Il est claire que la présente proposition de loi vise avant tout à réprimer plus sévèrement le trafic de drogue et doit, par conséquent, être lue conjointement avec notre proposition assouplissant les règles relatives aux poursuites et aux recherches dans le cadre de la politique en matière de drogue. Nous introduisons, en revanche, une nette distinction entre le trafic et la consommation de drogue, distinction qui n'apparaît guère dans la législation actuelle. C'est sur cette base que nous souhaitons prévoir un droit légal à l'assistance. Il convient, en effet, de considérer plus particulièrement les grands toxicomanes comme des malades, qui n'ont pas leur place dans les prisons (où ils causent de graves problèmes), mais doivent au contraire bénéficier d'une assistance psychomédicale dans des centres d'accueil ou de désintoxication créés à cet effet. La désintoxication à court terme suivie, à long terme, par la réintégration des toxicomanes, tels sont les objectifs de cette politique.
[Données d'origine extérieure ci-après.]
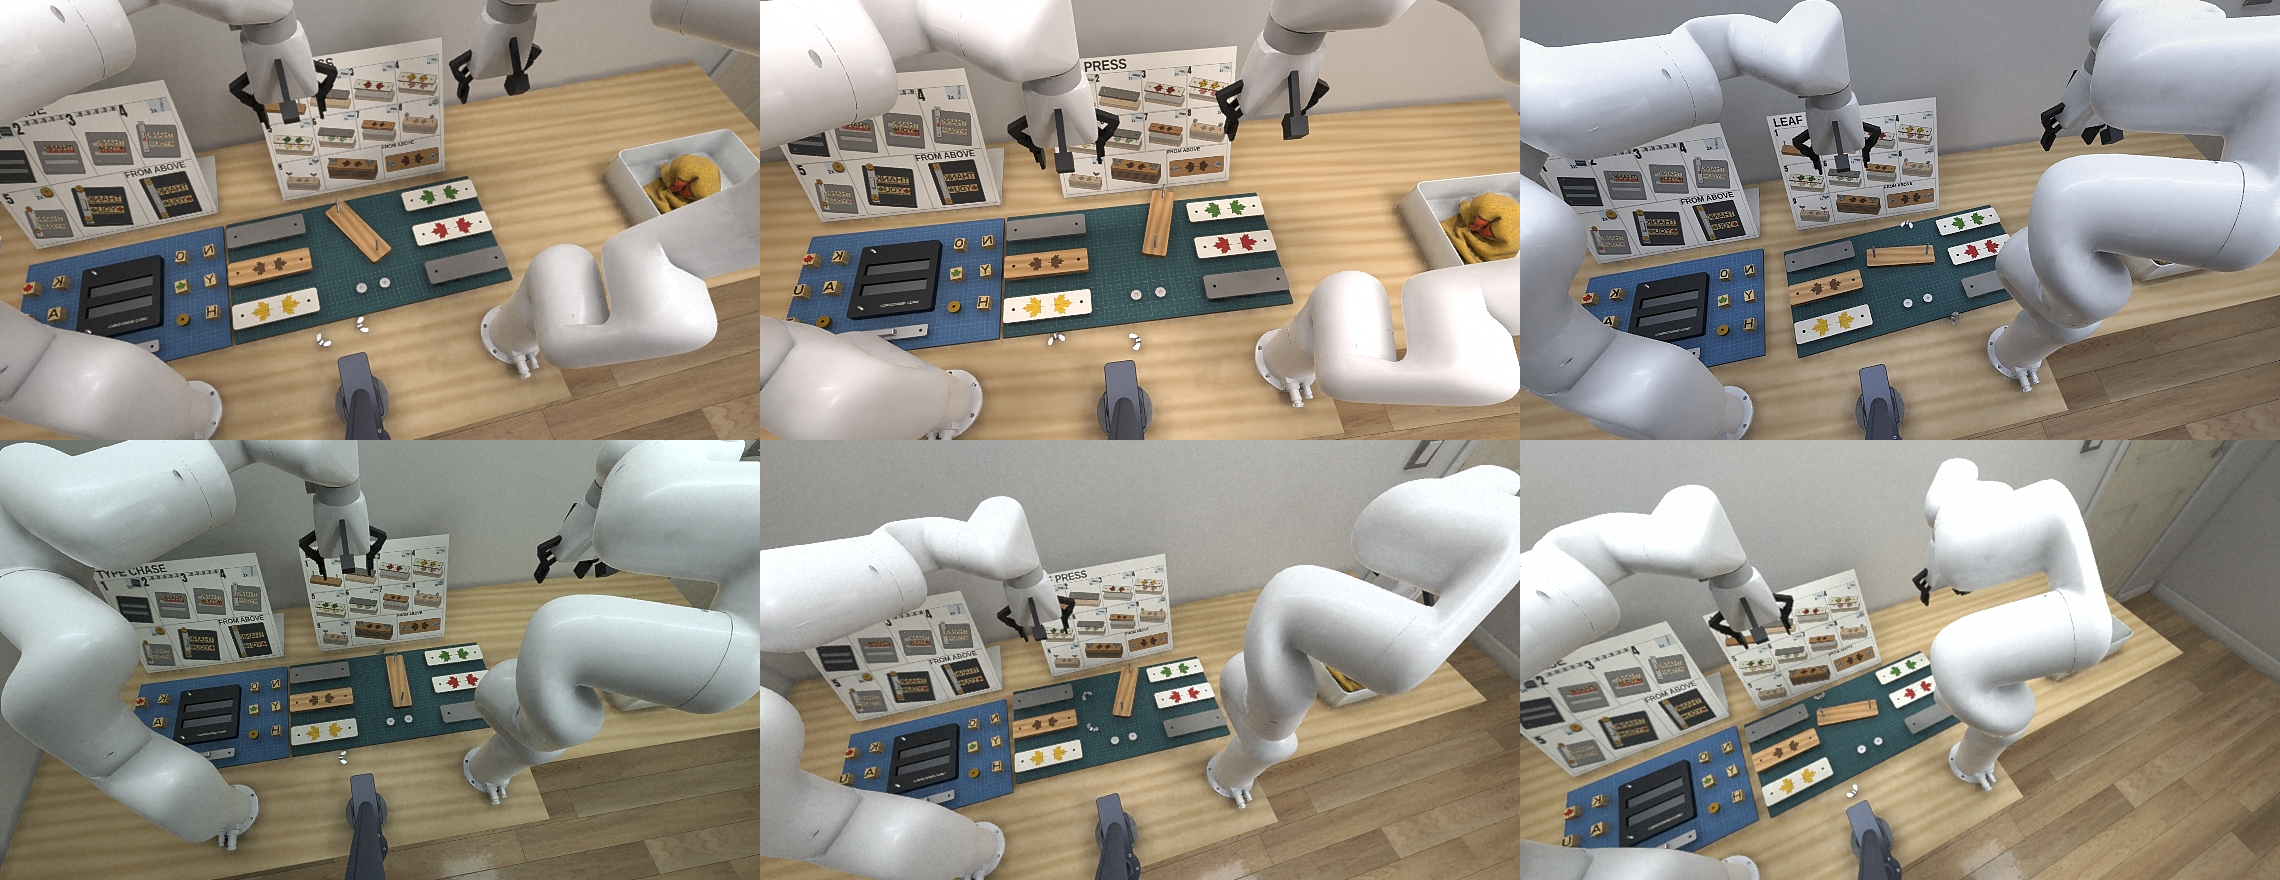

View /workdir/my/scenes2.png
Les drogues et les substances psychotropes constituent une menace grave et permanente pour la santé et le bien-être de l'humanité, pour la stabilité des nations, pour les structures politiques, économiques et sociales de toute société et pour la vie et la dignité de millions de personnes, en particulier les jeunes. Tel est le constat que faisait un rapport de l'Assemblée générale des Nations unies il y a quelques années.

Bart LAEREMANS.
Jurgen CEDER.
Anke VAN DERMEERSCH.

PROPOSITION DE LOI


Article 1er

La présente loi règle une matière visée à l'article 78 de la Constitution.

Art. 2

L'article 2bis, § 3, c, de la loi du 24 février 1921 concernant le trafic des substances vénéneuses, soporifiques, stupéfiantes, psychotropes, désinfectantes ou antiseptiques et des substances pouvant servir à la fabrication illicite de substances stupéfiantes et psychotropes, est abrogé.

Art. 3

Il est inséré dans la même loi un article 2quinquies, libellé comme suit:

« Art. 2quinquies. La vente d'une dose mortelle d'une des substances visées à l'article 2bis, § 1er, est assimilée au meurtre commis avec préméditation et sera punie de la réclusion à perpétuité conformément l'article 394 du Code pénal. »

Art. 4

À l'article 4, §§ 1er, 3 et 6, les mots « aux articles 2, 2º, 2bis, 2quater et 3 » sont remplacés par les mots « 2, 2º, 2bis, 2quater, 2quinquies et 3 ».

Art. 5

La même loi est complétée par un article 13, libellé comme suit:

« Art. 13. Le condamné qui purge une peine principale d'emprisonnement de deux ans au moins en vertu de la présente loi a droit à une assistance psychomédicale si le médecin spécialiste constate qu'il est en état de dépendance vis-à-vis d'une ou de plusieurs des substances visées à l'article 2bis, § 1er.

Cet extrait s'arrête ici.